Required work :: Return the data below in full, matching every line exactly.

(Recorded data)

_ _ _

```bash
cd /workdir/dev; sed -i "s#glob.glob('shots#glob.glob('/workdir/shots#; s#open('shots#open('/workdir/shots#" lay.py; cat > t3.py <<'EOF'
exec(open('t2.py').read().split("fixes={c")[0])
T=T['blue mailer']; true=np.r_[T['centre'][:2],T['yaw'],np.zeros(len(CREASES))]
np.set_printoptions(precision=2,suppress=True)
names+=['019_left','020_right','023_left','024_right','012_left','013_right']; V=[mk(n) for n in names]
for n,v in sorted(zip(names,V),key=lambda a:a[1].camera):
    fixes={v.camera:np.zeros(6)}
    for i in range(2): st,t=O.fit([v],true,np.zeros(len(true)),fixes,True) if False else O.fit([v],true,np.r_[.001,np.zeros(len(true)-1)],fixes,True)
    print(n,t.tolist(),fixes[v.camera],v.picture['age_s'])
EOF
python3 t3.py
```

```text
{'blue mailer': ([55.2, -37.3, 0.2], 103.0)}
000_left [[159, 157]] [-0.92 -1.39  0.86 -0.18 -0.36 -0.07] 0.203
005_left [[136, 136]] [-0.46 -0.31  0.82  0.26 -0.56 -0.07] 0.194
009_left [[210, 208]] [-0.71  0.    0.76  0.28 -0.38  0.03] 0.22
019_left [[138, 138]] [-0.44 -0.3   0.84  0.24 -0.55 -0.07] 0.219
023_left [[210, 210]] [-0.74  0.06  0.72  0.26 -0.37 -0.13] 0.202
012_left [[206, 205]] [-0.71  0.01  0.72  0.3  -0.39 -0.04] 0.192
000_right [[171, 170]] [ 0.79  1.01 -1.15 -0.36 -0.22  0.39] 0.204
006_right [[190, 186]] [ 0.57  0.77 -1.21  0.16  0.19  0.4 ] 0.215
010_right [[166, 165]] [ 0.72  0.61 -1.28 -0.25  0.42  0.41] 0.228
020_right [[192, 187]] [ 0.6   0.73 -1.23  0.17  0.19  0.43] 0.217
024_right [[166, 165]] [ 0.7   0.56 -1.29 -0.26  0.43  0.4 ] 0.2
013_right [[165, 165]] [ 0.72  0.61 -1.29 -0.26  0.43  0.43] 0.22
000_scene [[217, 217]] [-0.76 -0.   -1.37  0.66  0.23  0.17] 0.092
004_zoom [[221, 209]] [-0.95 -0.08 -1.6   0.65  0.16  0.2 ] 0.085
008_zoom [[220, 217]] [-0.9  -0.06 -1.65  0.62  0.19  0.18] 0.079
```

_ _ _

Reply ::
```bash
cd /workdir/dev; sed -i "s#glob.glob('shots#glob.glob('/workdir/shots#; s#open('shots#open('/workdir/shots#" lay.py; cat > t3.py <<'EOF'
exec(open('t2.py').read().split("fixes={c")[0])
T=T['blue mailer']; true=np.r_[T['centre'][:2],T['yaw'],np.zeros(len(CREASES))]
np.set_printoptions(precision=2,suppress=True)
names+=['019_left','020_right','023_left','024_right','012_left','013_right']; V=[mk(n) for n in names]
for n,v in sorted(zip(names,V),key=lambda a:a[1].camera):
    fixes={v.camera:np.zeros(6)}
    for i in range(2): st,t=O.fit([v],true,np.zeros(len(true)),fixes,True) if False else O.fit([v],true,np.r_[.001,np.zeros(len(true)-1)],fixes,True)
    print(n,t.tolist(),fixes[v.camera],v.picture['age_s'])
EOF
python3 t3.py
```

```text
{'blue mailer': ([55.2, -37.3, 0.2], 103.0)}
000_left [[159, 157]] [-0.92 -1.39  0.86 -0.18 -0.36 -0.07] 0.203
005_left [[136, 136]] [-0.46 -0.31  0.82  0.26 -0.56 -0.07] 0.194
009_left [[210, 208]] [-0.71  0.    0.76  0.28 -0.38  0.03] 0.22
019_left [[138, 138]] [-0.44 -0.3   0.84  0.24 -0.55 -0.07] 0.219
023_left [[210, 210]] [-0.74  0.06  0.72  0.26 -0.37 -0.13] 0.202
012_left [[206, 205]] [-0.71  0.01  0.72  0.3  -0.39 -0.04] 0.192
000_right [[171, 170]] [ 0.79  1.01 -1.15 -0.36 -0.22  0.39] 0.204
006_right [[190, 186]] [ 0.57  0.77 -1.21  0.16  0.19  0.4 ] 0.215
010_right [[166, 165]] [ 0.72  0.61 -1.28 -0.25  0.42  0.41] 0.228
020_right [[192, 187]] [ 0.6   0.73 -1.23  0.17  0.19  0.43] 0.217
024_right [[166, 165]] [ 0.7   0.56 -1.29 -0.26  0.43  0.4 ] 0.2
013_right [[165, 165]] [ 0.72  0.61 -1.29 -0.26  0.43  0.43] 0.22
000_scene [[217, 217]] [-0.76 -0.   -1.37  0.66  0.23  0.17] 0.092
004_zoom [[221, 209]] [-0.95 -0.08 -1.6   0.65  0.16  0.2 ] 0.085
008_zoom [[220, 217]] [-0.9  -0.06 -1.65  0.62  0.19  0.18] 0.079
```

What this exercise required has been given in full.